Milestones of Hearing Development
Hearing plays a key role in your child’s social, emotional and cognitive development. Children learn to communicate by imitating sounds they hear. Therefore, even a mild hearing loss can affect your child’s ability to speak and understand language. Early detection is key. At Hearing Evaluation Services (HES), we use our expertise and state-of-the-art technology to diagnose and treat hearing loss so that your child can live life to their fullest potential. HES believes that all parents and caretakers should have access to useful information to help them determine whether or not their child’s hearing is developing properly.
The following developmental guidelines can help you determine if your child is hearing normally. All children develop at a slightly different rate, but if you suspect your child is not hearing normally, it is critical that you have his or her hearing tested immediately. Early intervention is the most important step to avoiding developmental, speech, and language delays.
Birth to Three Months
A newborn should respond to sound by waking, startling or crying. Infants may also appear to pay attention to voices and may be soothed by the sound of a familiar voice.
At three months, babies have control of their eye movements. They will respond to sound by making eye movements to see where the sound is coming from. You will notice your child’s increased awareness of voices, and he or she may smile when spoken to. Your child may enjoy toys that make interesting sounds, such as rattles.
Children at six months of age are able to turn their head in an attempt to locate sounds. They should begin to respond to the sound of their name, as well as the word, “no,” or other changes in the tone of your voice. By this age, children are babbling and producing a variety of speech-like sounds.
A one-year-old can recognize common words and understand simple requests (e.g., “Look at Daddy!”). They can imitate and repeat speech sounds and may begin trying to say their first words.
By one and a half years of age, children should have around 50 words in their vocabulary. They should respond to simple commands (e.g. “Give me the ball.”) and should point and vocalize to communicate about things going on around them.

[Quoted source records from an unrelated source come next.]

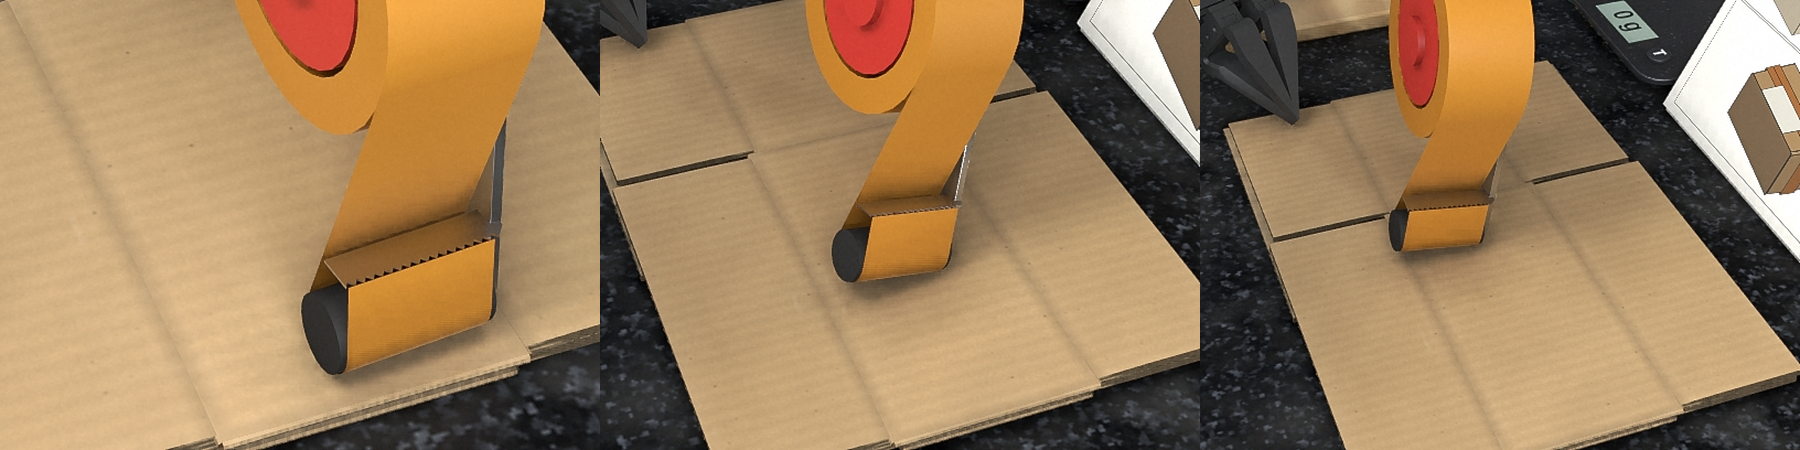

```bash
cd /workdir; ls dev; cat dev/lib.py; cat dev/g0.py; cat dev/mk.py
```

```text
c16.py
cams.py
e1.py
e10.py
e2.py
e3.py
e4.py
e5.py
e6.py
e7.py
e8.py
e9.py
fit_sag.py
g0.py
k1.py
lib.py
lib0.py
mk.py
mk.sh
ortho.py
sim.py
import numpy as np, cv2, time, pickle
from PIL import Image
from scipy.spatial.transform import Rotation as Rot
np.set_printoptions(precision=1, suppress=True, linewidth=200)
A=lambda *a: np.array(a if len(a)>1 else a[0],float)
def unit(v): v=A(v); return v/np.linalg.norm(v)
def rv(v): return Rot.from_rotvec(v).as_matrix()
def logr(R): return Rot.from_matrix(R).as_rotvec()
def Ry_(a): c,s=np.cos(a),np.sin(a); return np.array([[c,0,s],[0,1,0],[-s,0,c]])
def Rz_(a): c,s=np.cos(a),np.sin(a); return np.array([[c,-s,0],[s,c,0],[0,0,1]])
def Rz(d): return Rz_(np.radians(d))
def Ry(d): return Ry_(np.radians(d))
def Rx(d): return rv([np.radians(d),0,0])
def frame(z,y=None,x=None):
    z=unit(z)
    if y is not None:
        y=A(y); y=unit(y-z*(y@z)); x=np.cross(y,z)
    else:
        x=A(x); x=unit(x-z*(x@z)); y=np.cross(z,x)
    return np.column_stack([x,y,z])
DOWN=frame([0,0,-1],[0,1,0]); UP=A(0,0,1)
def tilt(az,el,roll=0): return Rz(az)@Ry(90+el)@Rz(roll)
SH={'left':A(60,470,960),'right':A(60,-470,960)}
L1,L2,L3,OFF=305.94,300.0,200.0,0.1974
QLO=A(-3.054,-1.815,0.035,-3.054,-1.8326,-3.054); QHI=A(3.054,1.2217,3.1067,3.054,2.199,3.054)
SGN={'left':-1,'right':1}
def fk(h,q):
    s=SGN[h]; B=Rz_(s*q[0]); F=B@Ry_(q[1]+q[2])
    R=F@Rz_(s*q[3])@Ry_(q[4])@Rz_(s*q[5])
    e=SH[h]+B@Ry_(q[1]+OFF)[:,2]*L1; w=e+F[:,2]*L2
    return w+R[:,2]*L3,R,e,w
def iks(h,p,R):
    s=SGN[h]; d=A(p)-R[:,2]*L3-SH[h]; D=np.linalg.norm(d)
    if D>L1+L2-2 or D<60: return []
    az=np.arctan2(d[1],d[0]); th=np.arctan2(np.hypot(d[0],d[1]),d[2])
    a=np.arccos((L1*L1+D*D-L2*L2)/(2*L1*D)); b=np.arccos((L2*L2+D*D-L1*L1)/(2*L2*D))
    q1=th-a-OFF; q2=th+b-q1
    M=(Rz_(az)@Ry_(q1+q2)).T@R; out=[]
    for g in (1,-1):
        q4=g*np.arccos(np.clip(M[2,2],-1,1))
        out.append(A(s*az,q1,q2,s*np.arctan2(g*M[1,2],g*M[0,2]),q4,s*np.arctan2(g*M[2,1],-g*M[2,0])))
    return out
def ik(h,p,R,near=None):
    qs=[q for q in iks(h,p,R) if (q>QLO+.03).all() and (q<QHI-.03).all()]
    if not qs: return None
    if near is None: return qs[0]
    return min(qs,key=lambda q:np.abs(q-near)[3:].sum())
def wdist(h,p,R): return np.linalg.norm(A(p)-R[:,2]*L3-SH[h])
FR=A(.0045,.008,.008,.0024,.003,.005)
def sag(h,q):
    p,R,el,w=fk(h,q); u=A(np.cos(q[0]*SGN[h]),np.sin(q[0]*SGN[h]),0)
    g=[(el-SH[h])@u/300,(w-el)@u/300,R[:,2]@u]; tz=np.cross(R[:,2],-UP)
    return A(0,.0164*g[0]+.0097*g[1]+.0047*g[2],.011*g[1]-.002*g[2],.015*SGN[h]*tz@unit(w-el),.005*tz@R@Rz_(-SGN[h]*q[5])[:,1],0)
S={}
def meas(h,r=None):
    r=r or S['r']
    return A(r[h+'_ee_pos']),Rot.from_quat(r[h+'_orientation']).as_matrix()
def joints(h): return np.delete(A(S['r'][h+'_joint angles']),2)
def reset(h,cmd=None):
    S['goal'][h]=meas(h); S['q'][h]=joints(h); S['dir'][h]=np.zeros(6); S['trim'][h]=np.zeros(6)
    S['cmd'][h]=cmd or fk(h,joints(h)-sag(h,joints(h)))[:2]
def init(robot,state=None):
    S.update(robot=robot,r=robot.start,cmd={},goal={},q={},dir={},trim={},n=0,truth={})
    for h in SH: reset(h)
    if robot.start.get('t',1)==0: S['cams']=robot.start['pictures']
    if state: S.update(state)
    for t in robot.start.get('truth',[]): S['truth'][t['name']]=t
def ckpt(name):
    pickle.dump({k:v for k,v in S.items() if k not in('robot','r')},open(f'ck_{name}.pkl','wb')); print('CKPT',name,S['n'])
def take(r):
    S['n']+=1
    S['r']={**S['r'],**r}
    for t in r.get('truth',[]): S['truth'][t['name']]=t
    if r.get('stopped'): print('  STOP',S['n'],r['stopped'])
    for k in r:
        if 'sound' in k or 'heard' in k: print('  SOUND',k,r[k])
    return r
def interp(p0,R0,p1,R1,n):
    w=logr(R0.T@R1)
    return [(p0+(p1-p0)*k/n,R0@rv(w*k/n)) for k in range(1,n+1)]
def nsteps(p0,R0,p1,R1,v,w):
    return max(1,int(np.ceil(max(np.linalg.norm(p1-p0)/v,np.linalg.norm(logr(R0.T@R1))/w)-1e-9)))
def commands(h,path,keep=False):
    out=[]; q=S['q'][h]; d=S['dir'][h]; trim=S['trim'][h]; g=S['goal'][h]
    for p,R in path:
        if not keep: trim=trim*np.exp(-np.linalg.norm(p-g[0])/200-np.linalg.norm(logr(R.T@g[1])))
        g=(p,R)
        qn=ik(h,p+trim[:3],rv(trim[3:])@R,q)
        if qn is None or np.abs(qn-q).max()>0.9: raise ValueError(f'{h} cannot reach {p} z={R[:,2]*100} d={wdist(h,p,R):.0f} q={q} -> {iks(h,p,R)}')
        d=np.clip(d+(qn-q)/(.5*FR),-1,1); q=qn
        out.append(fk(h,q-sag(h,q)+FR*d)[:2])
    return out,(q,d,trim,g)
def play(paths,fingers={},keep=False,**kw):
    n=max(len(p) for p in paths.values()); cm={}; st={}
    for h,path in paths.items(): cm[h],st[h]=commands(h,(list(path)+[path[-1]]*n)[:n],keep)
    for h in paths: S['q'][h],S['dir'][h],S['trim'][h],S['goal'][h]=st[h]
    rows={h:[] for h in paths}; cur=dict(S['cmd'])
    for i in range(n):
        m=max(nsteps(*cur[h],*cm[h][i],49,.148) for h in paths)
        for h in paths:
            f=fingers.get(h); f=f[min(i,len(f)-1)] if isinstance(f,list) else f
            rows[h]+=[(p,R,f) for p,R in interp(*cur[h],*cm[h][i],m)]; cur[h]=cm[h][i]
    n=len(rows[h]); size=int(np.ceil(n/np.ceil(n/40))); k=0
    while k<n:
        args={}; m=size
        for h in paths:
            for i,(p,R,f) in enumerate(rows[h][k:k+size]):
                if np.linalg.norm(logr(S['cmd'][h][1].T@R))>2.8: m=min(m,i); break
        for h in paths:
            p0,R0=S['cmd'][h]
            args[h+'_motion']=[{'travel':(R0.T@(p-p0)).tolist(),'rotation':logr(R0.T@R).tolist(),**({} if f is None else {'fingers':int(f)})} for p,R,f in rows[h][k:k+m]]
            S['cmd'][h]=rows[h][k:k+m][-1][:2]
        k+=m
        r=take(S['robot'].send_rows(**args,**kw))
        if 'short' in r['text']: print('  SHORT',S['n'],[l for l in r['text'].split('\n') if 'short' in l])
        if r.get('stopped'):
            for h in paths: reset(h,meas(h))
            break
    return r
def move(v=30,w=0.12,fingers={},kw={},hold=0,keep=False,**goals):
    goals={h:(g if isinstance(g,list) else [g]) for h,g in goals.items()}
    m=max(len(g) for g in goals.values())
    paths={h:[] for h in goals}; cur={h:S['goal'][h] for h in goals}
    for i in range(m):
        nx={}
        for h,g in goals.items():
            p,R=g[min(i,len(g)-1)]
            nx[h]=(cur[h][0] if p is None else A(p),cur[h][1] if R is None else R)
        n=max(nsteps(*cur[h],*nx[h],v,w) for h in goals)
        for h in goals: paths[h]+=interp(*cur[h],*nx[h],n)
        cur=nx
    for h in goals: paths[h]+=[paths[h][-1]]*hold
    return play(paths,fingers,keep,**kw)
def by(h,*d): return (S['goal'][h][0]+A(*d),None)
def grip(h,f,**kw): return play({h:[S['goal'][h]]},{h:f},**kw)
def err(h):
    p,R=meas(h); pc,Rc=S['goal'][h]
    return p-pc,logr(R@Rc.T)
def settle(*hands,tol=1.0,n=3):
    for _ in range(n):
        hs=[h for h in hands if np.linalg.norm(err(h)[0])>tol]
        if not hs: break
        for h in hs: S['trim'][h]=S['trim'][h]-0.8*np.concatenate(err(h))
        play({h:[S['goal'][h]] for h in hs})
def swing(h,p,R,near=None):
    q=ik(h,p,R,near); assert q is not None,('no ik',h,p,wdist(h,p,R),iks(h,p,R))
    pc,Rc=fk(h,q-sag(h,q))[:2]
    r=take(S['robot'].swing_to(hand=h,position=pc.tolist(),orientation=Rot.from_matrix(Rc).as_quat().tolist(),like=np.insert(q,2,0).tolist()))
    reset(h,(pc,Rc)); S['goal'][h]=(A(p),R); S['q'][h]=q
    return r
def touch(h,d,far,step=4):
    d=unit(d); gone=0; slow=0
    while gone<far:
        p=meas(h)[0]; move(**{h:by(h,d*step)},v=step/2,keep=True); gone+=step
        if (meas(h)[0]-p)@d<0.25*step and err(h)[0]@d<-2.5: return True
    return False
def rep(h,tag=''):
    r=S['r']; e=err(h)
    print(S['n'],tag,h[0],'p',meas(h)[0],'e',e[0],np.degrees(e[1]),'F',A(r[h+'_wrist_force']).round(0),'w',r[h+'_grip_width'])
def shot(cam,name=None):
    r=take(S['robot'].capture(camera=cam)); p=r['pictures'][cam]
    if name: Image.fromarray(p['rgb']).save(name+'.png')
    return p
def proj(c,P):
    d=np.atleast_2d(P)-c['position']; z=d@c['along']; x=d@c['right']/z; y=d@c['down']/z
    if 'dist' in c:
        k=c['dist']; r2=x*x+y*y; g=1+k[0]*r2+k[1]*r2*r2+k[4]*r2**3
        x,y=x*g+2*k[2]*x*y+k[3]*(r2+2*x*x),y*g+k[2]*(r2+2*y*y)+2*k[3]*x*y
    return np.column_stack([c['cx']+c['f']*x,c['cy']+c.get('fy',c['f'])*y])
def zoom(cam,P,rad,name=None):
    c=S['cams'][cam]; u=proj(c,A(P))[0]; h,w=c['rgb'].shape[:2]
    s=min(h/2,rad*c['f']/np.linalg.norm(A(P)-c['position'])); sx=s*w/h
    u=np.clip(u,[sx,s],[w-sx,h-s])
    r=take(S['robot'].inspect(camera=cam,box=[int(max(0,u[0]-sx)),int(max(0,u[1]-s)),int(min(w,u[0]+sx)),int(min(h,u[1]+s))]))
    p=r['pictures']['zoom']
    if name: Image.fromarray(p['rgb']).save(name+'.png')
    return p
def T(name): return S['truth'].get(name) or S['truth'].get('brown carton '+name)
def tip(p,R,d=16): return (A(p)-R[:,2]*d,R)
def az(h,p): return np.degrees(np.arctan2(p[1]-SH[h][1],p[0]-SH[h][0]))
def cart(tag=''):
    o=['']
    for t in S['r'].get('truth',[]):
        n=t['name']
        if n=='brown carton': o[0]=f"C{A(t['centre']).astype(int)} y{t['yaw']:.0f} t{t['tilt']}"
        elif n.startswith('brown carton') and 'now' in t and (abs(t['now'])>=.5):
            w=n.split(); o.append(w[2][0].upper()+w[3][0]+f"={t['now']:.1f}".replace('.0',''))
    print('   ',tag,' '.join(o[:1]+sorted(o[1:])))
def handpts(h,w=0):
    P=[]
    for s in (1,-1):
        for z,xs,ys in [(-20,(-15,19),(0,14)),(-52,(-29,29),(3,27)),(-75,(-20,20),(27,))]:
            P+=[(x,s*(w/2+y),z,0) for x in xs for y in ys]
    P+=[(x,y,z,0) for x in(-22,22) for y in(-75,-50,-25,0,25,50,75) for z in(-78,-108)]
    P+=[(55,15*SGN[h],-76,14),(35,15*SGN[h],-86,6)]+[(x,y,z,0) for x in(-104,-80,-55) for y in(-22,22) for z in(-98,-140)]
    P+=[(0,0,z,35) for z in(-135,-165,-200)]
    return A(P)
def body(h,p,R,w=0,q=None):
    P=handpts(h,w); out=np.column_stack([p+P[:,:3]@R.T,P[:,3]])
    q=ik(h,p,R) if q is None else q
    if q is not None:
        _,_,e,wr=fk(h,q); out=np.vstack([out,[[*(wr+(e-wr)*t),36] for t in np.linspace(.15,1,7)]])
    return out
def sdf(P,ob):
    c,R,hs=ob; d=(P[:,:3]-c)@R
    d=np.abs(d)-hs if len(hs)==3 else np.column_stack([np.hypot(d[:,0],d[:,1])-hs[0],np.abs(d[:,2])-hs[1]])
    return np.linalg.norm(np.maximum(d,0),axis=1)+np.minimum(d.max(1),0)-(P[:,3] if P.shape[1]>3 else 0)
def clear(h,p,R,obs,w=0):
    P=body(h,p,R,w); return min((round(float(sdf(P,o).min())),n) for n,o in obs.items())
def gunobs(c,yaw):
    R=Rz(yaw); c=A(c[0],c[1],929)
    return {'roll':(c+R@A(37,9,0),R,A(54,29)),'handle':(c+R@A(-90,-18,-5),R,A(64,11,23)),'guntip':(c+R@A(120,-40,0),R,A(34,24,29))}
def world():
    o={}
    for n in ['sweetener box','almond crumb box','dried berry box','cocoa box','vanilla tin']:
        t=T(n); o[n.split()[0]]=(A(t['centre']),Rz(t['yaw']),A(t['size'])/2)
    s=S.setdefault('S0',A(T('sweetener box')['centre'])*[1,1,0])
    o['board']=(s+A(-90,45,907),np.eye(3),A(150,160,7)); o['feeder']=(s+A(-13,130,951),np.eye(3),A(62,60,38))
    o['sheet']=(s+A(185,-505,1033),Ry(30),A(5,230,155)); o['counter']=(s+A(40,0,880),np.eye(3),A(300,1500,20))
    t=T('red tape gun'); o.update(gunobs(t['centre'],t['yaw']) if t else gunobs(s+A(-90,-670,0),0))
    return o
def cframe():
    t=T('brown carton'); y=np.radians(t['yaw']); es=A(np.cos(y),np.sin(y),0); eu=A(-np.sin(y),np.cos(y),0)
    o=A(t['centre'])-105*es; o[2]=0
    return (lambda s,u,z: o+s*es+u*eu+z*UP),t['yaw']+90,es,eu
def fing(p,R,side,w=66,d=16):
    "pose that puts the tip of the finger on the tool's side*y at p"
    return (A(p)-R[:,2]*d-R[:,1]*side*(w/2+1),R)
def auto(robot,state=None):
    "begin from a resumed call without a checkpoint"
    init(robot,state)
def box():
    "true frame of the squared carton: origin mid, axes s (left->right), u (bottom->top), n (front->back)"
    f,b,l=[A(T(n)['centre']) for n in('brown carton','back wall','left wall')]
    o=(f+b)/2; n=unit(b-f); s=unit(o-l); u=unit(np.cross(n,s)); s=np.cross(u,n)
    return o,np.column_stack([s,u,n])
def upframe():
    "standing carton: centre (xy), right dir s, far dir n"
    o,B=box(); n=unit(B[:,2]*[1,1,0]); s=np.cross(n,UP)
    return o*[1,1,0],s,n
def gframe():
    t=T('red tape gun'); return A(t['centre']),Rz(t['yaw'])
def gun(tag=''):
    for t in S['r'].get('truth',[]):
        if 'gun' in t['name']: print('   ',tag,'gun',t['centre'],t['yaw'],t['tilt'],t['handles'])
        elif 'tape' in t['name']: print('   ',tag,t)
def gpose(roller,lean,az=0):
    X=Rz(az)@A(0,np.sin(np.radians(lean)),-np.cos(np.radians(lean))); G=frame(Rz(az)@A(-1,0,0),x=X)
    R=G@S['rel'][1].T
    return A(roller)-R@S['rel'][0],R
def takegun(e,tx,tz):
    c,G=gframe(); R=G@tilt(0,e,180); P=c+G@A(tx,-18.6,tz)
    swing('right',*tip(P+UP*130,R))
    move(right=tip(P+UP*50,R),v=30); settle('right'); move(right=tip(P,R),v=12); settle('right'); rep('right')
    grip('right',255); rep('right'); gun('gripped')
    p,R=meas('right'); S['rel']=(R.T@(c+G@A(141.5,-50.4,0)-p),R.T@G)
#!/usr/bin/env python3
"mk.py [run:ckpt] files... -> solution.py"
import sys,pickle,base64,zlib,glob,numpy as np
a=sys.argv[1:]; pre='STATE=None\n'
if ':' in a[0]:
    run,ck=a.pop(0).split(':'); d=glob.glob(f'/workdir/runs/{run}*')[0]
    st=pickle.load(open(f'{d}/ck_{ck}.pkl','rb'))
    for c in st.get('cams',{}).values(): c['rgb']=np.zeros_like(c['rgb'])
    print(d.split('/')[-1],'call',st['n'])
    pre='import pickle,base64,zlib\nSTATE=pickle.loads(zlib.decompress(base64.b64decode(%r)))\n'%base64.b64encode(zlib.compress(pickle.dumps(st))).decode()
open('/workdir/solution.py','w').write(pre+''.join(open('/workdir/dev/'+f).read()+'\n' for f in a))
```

A two-year-old should have a large vocabulary of 200 words or more. When speaking, they should be using two or more words at a time (e.g., “Go bye-bye” or “Play ball, Daddy”). Your child should be able to point to pictures in a book, and identify or point to body parts.
Children begin to use language in more complex ways by the time they are three years old. They should be able to participate in short conversations, and will begin to add endings, such as –ing or –ed, to words.
If you suspect your child may be suffering with a hearing loss, early testing and diagnosis can ensure your child is treated, and able to excel developmentally, academically, and socially.